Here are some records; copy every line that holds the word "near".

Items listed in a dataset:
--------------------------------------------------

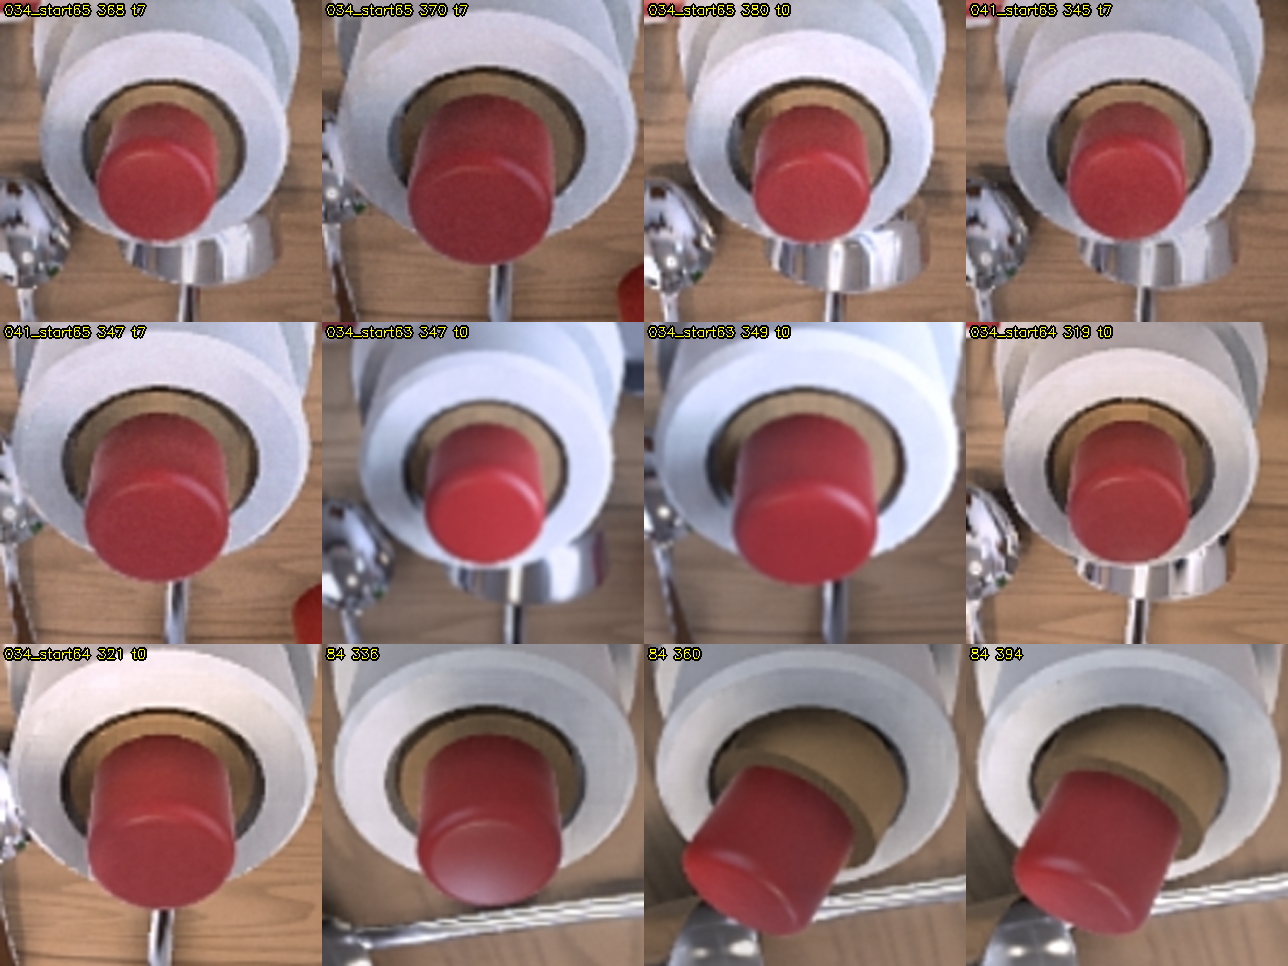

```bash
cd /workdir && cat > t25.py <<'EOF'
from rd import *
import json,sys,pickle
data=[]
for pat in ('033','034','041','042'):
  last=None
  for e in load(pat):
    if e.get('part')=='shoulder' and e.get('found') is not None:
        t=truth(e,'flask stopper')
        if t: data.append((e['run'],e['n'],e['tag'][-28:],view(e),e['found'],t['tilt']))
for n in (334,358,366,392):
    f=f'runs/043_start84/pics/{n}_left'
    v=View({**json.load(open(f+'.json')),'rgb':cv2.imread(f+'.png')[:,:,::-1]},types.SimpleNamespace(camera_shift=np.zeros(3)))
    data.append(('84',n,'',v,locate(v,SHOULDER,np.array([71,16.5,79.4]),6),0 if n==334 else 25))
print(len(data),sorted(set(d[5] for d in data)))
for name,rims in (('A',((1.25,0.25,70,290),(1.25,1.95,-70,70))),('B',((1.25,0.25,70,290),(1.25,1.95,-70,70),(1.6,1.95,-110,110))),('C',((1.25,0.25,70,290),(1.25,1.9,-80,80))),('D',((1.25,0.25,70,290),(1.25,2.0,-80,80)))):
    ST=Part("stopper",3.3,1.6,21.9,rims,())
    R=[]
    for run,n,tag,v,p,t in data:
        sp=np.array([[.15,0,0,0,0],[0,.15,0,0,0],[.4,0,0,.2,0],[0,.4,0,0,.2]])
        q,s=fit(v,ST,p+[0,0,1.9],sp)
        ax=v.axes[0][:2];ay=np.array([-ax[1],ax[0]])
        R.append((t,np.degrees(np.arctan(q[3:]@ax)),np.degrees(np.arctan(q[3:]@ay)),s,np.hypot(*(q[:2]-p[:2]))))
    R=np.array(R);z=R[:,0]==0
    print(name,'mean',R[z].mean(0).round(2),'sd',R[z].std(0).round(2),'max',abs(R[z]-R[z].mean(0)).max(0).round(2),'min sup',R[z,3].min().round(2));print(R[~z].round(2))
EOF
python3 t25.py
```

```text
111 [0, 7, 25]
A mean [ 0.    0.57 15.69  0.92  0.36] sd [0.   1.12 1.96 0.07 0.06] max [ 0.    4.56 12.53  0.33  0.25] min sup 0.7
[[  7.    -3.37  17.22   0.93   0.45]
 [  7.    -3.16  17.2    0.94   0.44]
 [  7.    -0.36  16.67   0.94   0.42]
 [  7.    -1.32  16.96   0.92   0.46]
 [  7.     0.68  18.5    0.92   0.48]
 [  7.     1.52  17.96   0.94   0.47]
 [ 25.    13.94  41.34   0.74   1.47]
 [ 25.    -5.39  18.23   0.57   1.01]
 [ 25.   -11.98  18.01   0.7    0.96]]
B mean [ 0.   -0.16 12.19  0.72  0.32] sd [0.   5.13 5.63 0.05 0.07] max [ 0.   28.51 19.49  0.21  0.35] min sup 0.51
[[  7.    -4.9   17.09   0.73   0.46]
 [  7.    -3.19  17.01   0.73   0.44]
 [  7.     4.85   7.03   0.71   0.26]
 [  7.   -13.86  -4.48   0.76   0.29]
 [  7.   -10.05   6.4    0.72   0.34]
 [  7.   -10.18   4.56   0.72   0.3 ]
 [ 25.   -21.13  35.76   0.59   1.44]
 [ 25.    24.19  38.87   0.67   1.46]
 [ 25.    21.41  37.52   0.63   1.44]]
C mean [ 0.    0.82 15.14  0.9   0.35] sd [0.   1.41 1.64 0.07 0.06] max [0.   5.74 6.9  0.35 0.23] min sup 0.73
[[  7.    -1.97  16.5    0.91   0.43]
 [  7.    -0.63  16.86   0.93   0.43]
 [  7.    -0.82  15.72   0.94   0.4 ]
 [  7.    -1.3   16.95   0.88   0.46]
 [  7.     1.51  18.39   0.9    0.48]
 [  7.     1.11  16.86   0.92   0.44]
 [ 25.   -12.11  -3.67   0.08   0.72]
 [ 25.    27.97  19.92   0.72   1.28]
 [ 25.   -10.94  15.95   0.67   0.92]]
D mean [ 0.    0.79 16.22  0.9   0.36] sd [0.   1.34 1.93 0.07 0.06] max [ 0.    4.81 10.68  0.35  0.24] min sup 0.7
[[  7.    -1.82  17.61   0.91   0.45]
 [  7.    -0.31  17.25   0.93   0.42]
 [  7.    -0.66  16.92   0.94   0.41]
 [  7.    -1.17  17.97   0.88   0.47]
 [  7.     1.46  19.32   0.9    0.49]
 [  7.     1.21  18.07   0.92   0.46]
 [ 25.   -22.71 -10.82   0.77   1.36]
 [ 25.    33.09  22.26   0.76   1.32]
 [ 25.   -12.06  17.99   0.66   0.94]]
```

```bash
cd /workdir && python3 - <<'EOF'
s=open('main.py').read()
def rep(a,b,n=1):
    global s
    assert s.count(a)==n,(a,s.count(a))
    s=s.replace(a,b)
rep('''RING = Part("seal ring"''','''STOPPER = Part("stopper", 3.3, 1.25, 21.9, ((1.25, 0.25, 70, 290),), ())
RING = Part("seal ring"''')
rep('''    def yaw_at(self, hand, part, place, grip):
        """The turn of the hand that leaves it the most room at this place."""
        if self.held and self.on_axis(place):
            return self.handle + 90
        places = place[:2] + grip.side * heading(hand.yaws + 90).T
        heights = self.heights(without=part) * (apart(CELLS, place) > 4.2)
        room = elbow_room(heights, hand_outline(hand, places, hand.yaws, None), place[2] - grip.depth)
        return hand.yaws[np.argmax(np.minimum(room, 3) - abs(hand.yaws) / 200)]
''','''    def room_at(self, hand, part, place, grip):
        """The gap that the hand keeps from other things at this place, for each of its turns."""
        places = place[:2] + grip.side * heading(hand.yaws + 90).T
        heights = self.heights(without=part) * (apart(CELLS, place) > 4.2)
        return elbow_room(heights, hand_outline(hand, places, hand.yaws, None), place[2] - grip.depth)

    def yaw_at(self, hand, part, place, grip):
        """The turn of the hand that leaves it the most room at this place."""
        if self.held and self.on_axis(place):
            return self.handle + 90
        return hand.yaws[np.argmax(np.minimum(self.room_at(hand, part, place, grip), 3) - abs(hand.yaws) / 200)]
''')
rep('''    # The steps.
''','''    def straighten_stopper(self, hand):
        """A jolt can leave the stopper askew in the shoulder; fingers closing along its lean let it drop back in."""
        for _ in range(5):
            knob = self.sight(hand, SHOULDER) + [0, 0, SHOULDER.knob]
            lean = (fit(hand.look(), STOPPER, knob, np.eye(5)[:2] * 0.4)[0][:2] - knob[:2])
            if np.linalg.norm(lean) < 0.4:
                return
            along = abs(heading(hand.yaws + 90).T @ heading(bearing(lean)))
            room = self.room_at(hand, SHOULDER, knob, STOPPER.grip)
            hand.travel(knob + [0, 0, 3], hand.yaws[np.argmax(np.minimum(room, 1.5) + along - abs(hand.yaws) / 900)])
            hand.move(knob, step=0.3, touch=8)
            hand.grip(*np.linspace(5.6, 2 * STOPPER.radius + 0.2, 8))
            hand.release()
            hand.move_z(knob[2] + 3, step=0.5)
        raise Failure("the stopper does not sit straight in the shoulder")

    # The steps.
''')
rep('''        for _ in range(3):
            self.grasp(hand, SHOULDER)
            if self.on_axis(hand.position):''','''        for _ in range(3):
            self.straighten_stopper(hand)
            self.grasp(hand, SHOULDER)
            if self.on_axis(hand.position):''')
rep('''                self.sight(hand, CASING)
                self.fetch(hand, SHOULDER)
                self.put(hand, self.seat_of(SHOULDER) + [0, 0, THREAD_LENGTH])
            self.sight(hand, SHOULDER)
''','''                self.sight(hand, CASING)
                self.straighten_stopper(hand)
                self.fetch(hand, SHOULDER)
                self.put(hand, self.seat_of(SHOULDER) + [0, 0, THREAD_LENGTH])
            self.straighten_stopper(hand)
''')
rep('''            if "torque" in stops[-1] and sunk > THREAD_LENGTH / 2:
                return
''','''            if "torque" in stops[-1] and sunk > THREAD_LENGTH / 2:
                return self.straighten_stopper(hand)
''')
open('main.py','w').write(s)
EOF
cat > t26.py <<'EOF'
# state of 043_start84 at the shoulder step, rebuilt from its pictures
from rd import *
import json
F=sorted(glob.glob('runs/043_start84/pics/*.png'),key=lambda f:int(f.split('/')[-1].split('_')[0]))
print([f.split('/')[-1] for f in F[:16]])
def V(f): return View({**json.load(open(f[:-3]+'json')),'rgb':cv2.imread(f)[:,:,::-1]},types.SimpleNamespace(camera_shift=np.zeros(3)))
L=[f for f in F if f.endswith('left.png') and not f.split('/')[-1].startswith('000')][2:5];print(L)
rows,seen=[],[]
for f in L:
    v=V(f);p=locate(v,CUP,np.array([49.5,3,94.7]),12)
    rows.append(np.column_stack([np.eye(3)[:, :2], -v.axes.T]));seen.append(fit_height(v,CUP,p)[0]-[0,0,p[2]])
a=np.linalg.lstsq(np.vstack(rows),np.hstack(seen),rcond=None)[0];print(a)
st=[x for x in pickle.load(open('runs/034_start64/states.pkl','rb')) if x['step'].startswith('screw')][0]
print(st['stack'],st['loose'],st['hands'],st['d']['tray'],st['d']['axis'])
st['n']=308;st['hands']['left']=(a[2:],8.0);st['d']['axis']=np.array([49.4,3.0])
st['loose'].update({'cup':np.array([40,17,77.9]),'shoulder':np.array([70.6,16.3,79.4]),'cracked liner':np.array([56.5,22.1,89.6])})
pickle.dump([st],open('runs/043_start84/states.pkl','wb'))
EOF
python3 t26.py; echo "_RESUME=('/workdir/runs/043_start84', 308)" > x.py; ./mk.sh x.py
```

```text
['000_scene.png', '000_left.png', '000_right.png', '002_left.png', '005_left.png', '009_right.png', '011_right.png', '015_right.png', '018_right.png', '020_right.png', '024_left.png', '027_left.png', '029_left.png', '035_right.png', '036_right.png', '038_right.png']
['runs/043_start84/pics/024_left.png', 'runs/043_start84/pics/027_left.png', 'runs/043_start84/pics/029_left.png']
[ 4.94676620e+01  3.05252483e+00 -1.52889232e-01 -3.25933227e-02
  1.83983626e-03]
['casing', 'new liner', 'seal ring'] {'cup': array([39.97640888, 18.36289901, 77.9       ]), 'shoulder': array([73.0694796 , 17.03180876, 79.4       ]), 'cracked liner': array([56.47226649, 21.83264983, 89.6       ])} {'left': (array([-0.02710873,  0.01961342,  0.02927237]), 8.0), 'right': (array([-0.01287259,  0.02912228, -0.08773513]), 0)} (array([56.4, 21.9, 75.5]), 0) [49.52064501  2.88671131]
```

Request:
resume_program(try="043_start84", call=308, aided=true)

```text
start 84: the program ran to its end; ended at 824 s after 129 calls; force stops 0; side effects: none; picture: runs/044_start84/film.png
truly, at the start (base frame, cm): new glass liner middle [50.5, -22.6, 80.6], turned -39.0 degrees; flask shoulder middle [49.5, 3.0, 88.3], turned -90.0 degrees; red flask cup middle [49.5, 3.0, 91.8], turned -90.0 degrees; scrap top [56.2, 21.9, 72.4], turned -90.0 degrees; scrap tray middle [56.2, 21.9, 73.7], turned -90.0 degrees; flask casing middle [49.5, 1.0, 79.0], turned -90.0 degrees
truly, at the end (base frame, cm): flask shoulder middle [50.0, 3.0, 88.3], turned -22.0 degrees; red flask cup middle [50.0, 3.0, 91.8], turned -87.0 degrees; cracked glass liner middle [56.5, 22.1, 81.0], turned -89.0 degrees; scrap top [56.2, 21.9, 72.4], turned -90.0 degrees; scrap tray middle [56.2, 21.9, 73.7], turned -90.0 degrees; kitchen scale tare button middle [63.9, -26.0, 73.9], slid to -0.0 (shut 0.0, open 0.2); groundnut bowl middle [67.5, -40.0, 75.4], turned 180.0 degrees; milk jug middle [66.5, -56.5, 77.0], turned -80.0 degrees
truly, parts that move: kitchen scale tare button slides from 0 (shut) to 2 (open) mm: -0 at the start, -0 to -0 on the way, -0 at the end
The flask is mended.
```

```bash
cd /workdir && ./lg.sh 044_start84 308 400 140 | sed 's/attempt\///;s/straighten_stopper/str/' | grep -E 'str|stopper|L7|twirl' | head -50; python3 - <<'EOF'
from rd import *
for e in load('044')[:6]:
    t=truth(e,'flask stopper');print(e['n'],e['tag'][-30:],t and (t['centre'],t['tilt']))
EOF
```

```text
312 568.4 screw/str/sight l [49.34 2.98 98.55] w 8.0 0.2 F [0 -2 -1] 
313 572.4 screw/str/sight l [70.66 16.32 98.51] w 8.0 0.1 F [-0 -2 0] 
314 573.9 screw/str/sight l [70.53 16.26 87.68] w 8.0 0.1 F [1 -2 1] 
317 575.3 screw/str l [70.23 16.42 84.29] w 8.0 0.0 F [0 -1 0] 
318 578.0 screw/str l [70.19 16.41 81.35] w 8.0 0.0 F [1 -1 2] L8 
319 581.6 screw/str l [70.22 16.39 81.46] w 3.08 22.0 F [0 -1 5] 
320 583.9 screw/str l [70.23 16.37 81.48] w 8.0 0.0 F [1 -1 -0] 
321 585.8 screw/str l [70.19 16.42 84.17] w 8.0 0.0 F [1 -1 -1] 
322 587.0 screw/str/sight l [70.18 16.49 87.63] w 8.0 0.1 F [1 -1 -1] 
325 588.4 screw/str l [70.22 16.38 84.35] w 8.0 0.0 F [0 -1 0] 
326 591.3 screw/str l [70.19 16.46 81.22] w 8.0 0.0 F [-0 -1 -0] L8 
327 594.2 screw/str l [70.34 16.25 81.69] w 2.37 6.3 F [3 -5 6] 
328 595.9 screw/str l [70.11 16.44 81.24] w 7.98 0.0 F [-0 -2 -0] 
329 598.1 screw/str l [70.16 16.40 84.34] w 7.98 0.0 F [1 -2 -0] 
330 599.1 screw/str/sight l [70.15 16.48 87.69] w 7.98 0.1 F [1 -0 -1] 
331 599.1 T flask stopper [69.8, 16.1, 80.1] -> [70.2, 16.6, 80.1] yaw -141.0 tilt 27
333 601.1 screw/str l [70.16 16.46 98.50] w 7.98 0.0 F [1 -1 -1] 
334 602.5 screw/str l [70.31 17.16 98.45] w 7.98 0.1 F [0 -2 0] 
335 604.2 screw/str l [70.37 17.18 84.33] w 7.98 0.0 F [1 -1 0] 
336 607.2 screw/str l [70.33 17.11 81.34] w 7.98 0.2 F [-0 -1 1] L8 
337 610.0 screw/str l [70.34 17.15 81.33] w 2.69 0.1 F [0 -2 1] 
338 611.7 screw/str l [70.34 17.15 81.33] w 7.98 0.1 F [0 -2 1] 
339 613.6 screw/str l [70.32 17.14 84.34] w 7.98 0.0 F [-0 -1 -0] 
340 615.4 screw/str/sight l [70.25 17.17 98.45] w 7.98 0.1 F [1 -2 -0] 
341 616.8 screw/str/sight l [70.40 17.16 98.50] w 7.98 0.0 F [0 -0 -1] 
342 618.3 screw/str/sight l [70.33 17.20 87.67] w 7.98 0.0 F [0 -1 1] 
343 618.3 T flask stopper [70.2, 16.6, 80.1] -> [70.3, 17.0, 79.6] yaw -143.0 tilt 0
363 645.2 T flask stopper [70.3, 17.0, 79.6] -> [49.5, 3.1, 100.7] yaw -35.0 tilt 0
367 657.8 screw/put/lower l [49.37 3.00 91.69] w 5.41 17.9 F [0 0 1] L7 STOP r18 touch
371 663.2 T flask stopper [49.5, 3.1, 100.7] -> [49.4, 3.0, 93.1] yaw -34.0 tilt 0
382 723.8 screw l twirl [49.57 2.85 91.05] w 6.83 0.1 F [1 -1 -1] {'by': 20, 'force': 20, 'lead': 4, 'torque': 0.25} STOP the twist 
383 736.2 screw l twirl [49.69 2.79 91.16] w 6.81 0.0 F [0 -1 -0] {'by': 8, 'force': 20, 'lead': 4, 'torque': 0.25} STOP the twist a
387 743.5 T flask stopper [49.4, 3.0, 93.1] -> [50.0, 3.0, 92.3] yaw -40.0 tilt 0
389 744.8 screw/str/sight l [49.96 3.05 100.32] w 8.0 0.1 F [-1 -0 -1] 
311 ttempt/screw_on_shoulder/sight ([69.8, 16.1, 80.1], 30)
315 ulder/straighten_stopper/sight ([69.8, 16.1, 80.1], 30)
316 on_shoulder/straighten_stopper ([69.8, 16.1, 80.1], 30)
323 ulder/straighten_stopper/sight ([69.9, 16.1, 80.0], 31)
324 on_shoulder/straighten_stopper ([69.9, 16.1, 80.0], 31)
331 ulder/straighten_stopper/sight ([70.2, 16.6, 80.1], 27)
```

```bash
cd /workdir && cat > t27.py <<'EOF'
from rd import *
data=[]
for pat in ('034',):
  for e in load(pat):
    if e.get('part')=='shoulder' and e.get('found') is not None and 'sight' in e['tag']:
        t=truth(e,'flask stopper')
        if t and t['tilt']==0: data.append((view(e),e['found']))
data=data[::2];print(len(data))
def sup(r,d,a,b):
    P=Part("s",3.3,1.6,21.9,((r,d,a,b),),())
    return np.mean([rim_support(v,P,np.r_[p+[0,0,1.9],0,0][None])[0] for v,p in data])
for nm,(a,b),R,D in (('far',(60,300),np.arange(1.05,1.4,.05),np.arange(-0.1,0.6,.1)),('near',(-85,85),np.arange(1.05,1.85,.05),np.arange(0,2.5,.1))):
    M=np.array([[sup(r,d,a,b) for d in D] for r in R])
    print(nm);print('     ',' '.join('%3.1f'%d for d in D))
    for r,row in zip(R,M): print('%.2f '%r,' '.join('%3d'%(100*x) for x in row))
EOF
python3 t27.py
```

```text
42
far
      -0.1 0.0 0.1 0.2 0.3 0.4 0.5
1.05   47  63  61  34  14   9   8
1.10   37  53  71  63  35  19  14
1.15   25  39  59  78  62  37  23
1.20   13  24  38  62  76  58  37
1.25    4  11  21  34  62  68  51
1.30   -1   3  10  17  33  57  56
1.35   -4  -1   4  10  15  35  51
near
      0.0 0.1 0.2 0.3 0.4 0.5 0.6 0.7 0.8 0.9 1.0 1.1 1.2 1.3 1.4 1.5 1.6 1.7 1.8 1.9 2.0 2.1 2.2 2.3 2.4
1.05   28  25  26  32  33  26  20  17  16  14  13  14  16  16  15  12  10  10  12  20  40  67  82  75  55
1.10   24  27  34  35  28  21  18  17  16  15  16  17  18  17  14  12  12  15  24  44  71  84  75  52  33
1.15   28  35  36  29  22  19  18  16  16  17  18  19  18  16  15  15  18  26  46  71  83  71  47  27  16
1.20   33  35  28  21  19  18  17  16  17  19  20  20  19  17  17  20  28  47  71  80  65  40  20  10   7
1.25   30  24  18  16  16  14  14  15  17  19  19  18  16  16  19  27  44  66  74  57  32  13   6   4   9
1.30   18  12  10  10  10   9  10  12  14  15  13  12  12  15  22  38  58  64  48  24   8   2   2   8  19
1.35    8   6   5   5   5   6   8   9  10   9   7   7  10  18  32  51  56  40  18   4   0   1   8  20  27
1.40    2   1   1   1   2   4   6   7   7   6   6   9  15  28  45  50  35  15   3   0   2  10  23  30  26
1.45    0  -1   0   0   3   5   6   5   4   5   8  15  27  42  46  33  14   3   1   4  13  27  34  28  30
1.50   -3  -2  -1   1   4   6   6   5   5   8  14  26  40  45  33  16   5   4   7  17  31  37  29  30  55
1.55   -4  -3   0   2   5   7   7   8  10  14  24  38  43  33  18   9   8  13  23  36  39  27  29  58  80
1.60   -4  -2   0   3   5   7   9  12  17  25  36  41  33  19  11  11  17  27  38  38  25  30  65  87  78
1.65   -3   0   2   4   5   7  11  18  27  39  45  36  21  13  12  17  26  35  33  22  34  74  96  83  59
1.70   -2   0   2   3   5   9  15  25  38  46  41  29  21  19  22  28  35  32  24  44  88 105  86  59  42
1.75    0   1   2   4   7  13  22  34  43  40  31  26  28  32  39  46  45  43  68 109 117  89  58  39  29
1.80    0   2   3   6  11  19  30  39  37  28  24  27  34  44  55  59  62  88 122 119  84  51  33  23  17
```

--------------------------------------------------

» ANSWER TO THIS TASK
for nm,(a,b),R,D in (('far',(60,300),np.arange(1.05,1.4,.05),np.arange(-0.1,0.6,.1)),('near',(-85,85),np.arange(1.05,1.85,.05),np.arange(0,2.5,.1))):
near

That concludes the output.